Obesity-associated CVD developments are orchestrated by the dysregulation of adipokines and other adipose-derived signaling molecules due to adipose tissue dysfunction, increasing FFAs levels, and ROS and pro-inflammatory cytokines production, which are exacerbated by numerous pathological conditions associated with obesity, such as hyperglycemia, dyslipidemia, oxidative stress, endothelial dysfunction, hypertension, and atherosclerosis. Insulin resistance is probably one of the most important cardiovascular risk factors implicated in cardiac dysfunction. NRF2 is a key regulator of oxidative stress and is considered a master transcription factor of antioxidant defense and is thus an attractive therapeutic target for cardiovascular diseases. In addition, NRF2 signaling modulates several physiological processes associated with the maintenance of cellular homeostasis (see Figure 1). NRF2 is reportedly deregulated in adipose tissue during obesity, and this transcriptional factor modulates the progression of atherosclerosis, inflammation and lipid homeostasis, including other cardiovascular risk factors associated with obesity.
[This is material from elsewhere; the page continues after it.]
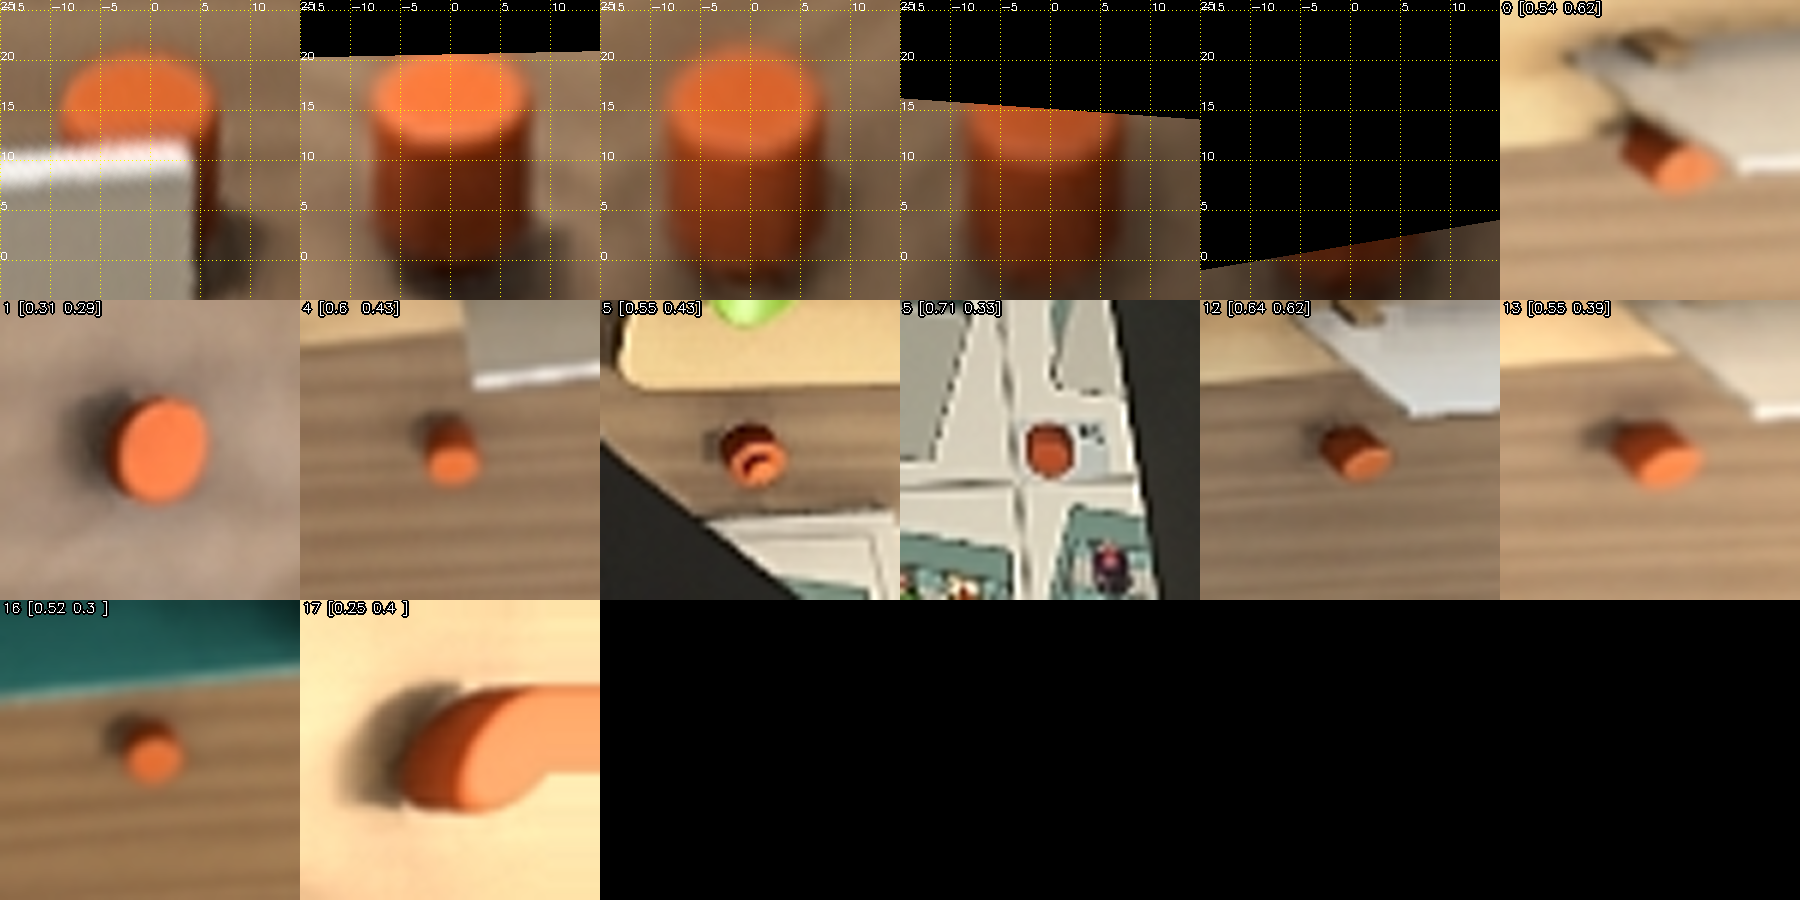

Therefore, the pharmacological or phytochemical activation of NRF2 mitigates obesity, insulin resistance, and other comorbidities, including cardiac remodeling and fibrosis, as well as diastolic dysfunction, thus improving cardiac dysfunction. However, NRF2 inducers are not clinically available because of biosafety concerns, and few are in clinical development. Future work should be directed to clarify the role of NRF2 activity in the complex context of obesity, considering the presence of cardiovascular risk factors. Clinical trials are needed to find compounds with a good pharmacokinetic/pharmacodynamic profile for treatment of obesity and CVD.